Other researches in Rakai district have found that some individuals have very low concentrations of HIV in their blood, making them less likely to infect their partners. Also, people who do not get sores on their genitals are less likely to infect their partners. And the less often a couple has sex, the lower the risk of transmitting the virus.

Nakku warns that if they continue having unprotected sex then the HIV negative partner might become infected. “They are not immune, so they need to use condoms and minimise sexual contacts,” says Nakku.

The majority of discordant couples do not yet know their status, according to the survey, which also found out that most of the new HIV infections are among married people.

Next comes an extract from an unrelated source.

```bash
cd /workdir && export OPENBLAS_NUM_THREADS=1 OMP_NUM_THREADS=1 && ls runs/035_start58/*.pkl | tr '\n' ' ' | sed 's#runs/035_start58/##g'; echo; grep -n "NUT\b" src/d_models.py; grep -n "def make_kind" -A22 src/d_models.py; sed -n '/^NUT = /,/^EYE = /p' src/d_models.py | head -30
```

The state minister for Primary Health Care, Dr. Emmanuel Otaala, says couples should take HIV tests together to find out if they are discordant. He says many new infections could be prevented if discordant couples are detected and the HIV negative partner protected through using condoms and reducing the frequency of sex. “Right now we are focusing our attention on discordant couples, knowing that if nothing is done, many of them will turn out to be HIV positive a year or so later” he says. “Knowing that some people are discordant is a big opportunity for us to accelerate HIV prevention by focusing our attention on this area.”

Otaala says people should not apportion blame if they find themselves in a discordant marriage. “Nobody wants to get HIV,” says Otaala. “They need psycho-social support and counselling from their partners. They need words like: ‘This has happened. What you should concentrate on is how to live a productive life’. They also need support when they fall sick.”